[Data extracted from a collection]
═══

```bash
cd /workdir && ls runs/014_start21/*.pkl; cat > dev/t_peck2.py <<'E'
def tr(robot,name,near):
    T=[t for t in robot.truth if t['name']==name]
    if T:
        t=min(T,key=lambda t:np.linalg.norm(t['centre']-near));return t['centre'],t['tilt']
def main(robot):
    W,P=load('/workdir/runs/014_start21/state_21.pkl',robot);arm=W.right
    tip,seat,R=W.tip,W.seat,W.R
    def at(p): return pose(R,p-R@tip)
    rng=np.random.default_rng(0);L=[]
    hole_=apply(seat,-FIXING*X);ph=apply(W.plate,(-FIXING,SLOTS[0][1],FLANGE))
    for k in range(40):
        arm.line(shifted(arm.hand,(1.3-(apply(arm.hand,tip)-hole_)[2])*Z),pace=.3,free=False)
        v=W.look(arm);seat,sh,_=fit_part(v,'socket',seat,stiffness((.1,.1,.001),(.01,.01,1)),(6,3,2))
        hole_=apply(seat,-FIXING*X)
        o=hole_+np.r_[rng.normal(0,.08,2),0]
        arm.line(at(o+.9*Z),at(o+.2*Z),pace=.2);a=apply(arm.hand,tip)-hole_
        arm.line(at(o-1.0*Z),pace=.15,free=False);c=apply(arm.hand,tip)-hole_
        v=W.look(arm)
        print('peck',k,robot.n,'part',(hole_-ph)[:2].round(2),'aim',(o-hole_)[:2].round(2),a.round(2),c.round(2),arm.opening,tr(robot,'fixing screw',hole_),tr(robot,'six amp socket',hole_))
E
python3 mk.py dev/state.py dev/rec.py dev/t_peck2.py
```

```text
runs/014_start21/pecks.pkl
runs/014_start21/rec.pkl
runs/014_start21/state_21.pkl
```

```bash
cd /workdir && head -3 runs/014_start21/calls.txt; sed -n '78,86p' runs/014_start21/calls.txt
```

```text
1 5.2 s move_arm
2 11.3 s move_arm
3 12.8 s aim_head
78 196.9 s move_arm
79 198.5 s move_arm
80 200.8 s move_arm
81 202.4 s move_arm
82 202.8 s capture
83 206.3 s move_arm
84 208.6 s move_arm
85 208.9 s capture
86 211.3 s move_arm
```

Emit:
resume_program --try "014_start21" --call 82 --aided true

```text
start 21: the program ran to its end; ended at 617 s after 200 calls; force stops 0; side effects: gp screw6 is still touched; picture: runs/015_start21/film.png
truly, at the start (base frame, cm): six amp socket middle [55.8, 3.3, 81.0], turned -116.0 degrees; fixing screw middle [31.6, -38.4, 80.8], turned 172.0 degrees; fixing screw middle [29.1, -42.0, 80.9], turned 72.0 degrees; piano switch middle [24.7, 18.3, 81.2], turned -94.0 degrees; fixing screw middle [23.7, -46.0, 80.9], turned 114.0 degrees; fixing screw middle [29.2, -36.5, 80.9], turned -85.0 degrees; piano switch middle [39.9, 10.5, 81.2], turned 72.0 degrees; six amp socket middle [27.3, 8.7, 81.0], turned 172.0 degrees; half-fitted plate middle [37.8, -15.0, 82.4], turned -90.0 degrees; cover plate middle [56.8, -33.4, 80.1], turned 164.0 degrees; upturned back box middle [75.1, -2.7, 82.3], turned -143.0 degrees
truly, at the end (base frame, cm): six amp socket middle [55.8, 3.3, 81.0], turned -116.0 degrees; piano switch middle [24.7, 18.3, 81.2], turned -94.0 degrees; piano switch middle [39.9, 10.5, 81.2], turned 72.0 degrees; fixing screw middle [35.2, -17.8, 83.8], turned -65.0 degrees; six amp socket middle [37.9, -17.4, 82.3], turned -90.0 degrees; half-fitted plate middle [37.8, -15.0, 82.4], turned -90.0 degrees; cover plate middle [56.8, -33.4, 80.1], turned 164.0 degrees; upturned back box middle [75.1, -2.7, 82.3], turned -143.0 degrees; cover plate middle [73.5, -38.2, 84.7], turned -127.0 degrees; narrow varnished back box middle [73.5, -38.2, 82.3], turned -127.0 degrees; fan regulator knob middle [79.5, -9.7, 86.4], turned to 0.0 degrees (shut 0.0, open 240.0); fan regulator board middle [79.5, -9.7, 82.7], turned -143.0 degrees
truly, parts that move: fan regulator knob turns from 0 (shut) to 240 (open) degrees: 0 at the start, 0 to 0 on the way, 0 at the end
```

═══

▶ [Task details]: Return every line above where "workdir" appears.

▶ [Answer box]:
cd /workdir && ls runs/014_start21/*.pkl; cat > dev/t_peck2.py <<'E'
    W,P=load('/workdir/runs/014_start21/state_21.pkl',robot);arm=W.right
cd /workdir && head -3 runs/014_start21/calls.txt; sed -n '78,86p' runs/014_start21/calls.txt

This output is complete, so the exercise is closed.